Metro Optics Celebrates 40 Years Serving The Bronx

In a climate that is ever-increasingly threatening to small businesses, whenever one reaches a major milestone, we make it a point to celebrate them.

This year, Metro Optics is entering their 40th year in business serving our borough but they’re no ordinary mom and pop shop.

What began as a small optical practice in Parkchester in 1978 blossomed into a business which now employs almost 50 people across four locations including their more recent addition and flagship store in Throggs Neck.

Dr Eva Yan in front of Metro Optic’s Parkchester location which opened in 1978.

But Metro Optics goes above and beyond just simply providing quality eye care and selling the best in eyewear and tech.

This small business is celebrated by us and many others because of their dedication to our community and our people. It’s not just about a business transaction but truly caring for the well-being of our residents through their community outreach efforts.

They perform hundreds of free vision screenings at health events throughout The Bronx partnering with local organizations like Loving The Bronx and BronxWorks (make sure you bookmark their calendar of events so you don’t miss out!)

It doesn’t end there.

You’re probably not aware that they provide a scholarship to an accomplished female student who’s visually impaired each year as part of The Bronx Chamber of Commerce Women of Distinction Luncheon or that they sponsor The Bronx River Flotilla which helps raise funds for The Bronx River Alliance, the stewards of our beautiful river.
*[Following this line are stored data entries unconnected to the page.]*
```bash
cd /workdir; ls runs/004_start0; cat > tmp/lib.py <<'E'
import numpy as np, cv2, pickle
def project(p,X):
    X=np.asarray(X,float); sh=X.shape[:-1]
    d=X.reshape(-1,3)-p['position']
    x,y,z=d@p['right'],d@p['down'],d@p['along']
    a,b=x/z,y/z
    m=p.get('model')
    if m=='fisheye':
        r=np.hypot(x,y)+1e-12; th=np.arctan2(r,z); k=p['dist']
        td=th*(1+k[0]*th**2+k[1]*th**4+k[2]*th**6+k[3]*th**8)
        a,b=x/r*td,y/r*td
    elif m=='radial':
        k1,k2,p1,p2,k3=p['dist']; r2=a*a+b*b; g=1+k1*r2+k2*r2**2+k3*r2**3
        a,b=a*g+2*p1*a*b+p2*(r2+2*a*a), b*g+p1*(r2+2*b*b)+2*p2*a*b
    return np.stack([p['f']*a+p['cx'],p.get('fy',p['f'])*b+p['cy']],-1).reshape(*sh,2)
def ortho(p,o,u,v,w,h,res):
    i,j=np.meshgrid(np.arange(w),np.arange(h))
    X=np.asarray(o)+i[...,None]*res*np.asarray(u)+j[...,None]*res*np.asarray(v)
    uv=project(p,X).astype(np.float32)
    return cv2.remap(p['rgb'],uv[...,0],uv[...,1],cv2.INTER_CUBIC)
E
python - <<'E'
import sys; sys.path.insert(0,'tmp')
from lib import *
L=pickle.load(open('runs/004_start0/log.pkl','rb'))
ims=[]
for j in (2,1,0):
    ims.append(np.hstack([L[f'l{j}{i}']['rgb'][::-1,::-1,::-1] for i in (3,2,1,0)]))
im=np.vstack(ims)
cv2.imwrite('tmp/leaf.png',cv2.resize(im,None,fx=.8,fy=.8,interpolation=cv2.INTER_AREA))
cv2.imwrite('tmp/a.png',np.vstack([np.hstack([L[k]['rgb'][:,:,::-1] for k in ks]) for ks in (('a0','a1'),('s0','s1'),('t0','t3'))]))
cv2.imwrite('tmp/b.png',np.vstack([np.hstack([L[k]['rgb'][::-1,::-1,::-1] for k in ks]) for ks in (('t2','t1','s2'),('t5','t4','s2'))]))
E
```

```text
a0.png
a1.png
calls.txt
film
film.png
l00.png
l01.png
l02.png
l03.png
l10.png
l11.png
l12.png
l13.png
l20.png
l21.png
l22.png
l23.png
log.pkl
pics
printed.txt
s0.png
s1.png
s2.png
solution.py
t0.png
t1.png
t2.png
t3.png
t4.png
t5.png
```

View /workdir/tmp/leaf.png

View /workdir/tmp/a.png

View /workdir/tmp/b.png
Grand opening of Metro Optic’s flagship location in Throggs Neck and their fourth location in 2014/Image courtesy of Metro Optics

Sara Bonizio, marketing and community relations manager at Metro Optics said, “Metro Optics of Parkchester was founded by Michael T. Ungaro, a Bronx native, Veteran, one-time DJ, and entrepreneur in 1978, along with then-business partner Louis Federico.”

Dr Eva Yan in front of Metro Optic’s Parkchester location which opened in 1978.

“The original Metro Optics still occupies the same corner (Metropolitan Ave. at Benedict), and continues to serve multiple generations of Bronx families with comprehensive eye care and an extensive collection of eyewear,” added Bonizio

We asked Ungaro what has changed in the industry in the past 40 years since they opened and he said, “When I founded Metro Optics Eyewear in 1978, most optical establishments were independently owned, with the exception of small regional chains”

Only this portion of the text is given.